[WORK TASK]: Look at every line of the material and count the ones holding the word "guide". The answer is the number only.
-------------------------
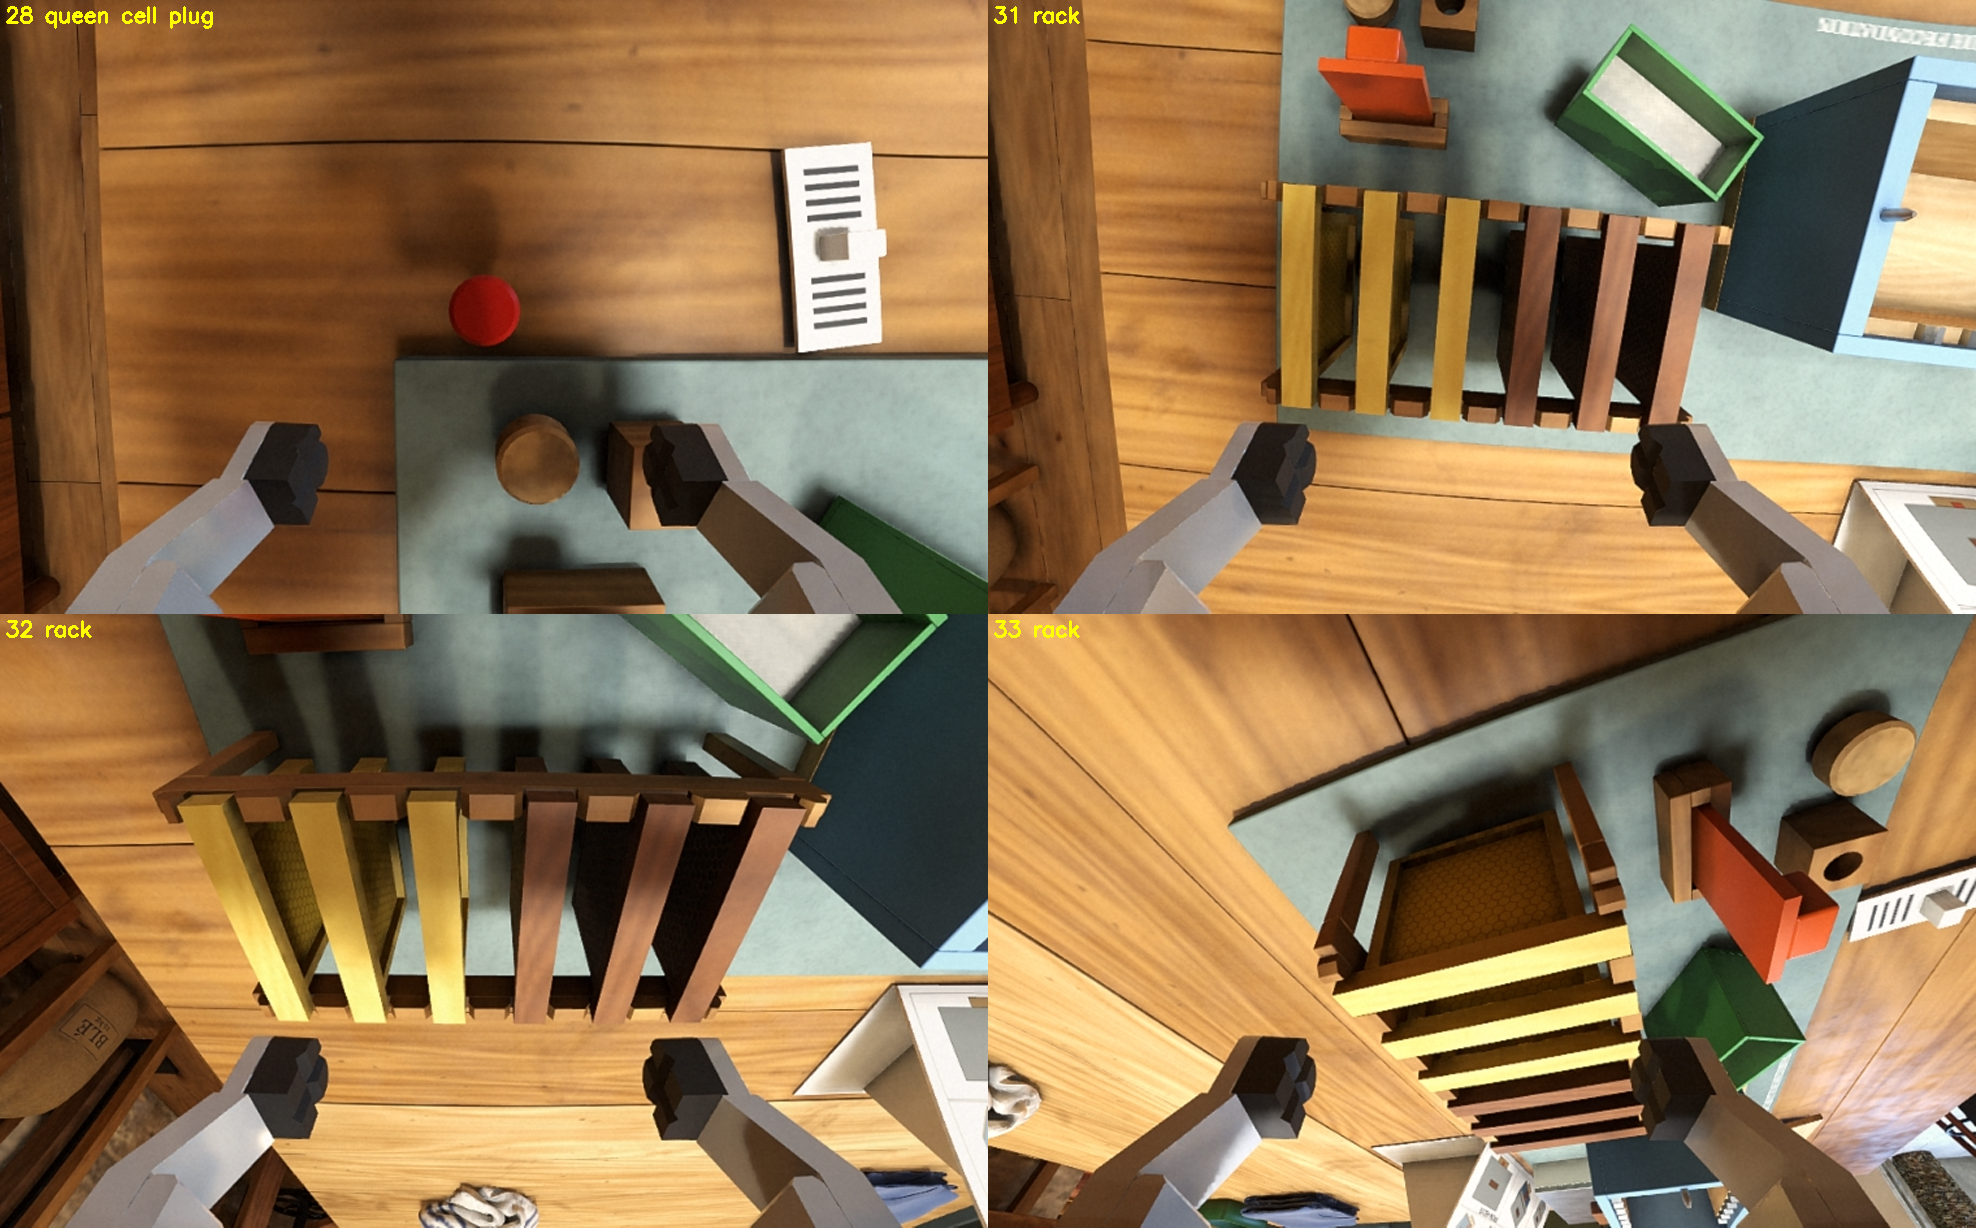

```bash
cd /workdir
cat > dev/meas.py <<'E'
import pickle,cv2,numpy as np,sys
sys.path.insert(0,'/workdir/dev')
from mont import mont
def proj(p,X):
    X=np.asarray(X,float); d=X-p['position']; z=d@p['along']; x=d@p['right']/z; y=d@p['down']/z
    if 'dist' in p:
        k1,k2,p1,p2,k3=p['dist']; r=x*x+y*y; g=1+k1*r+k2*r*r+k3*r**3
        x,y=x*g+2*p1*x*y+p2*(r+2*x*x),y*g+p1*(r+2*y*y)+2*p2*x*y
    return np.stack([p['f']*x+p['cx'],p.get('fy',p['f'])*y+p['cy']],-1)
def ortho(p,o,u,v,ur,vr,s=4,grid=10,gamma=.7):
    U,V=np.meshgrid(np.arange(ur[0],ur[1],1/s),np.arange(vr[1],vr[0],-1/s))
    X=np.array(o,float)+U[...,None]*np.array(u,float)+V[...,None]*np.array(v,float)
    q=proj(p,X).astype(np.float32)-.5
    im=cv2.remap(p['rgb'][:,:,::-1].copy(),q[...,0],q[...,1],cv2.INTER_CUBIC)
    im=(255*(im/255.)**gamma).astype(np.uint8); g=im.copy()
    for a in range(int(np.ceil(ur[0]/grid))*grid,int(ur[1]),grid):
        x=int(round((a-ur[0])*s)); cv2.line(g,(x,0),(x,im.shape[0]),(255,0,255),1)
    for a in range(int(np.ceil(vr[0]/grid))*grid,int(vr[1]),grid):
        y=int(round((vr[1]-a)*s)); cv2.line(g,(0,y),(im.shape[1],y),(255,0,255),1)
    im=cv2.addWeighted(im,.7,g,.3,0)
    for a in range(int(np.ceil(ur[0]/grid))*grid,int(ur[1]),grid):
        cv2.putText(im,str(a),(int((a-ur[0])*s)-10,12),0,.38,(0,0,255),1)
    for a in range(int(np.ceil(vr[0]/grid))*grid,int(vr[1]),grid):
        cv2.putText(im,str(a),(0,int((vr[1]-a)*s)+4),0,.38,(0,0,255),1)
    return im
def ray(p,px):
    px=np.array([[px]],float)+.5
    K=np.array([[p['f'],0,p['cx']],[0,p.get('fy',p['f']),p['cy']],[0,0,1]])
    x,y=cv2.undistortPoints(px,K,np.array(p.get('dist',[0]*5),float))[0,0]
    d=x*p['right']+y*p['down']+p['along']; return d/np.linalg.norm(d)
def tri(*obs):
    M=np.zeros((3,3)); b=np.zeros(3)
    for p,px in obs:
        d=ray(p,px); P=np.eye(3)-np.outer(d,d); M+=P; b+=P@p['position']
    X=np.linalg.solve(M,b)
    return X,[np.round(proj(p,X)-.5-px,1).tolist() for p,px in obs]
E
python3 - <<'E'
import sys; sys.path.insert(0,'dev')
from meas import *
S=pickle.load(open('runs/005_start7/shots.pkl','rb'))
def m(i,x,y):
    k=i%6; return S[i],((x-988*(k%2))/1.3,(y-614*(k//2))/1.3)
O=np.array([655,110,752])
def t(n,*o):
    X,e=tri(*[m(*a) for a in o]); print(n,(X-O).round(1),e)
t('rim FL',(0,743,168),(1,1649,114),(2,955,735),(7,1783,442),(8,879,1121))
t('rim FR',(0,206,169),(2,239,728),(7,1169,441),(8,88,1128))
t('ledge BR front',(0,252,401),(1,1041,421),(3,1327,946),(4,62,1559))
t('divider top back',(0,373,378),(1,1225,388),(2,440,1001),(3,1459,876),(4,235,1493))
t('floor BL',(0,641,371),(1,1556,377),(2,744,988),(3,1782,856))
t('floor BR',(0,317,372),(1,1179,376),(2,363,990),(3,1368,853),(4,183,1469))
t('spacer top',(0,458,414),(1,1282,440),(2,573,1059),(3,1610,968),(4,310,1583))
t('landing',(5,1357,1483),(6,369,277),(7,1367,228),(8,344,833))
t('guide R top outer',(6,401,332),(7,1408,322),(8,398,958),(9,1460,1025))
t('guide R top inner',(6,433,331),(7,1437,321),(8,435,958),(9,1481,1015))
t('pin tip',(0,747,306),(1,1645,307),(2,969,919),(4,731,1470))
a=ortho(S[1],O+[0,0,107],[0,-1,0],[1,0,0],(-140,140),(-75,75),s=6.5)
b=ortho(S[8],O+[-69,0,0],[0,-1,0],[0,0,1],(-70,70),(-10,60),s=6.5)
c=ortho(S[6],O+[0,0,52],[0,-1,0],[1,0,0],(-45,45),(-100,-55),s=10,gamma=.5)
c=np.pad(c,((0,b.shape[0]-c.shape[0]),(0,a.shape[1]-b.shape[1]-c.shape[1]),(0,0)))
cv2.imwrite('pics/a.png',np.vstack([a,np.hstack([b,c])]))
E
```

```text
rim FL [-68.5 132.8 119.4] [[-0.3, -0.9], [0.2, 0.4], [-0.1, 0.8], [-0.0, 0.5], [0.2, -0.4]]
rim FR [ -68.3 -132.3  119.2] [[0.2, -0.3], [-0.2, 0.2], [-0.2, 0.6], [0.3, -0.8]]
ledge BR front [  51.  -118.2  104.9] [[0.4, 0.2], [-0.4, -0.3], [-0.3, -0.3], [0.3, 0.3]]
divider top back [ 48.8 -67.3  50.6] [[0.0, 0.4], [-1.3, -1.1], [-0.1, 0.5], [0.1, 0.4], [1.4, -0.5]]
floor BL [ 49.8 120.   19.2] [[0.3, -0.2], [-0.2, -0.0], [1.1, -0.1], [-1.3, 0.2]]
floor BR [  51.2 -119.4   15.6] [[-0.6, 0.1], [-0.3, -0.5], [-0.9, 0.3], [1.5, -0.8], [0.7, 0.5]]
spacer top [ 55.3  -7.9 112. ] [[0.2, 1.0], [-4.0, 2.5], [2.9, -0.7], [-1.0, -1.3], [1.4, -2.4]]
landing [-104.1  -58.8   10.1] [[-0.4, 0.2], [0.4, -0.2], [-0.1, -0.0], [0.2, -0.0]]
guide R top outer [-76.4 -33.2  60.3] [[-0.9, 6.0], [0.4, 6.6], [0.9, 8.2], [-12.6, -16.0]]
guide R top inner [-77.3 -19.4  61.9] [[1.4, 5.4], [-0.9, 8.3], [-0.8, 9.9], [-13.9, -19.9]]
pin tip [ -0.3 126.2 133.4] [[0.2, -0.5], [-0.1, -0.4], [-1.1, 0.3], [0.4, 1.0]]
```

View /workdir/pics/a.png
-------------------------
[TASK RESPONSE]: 4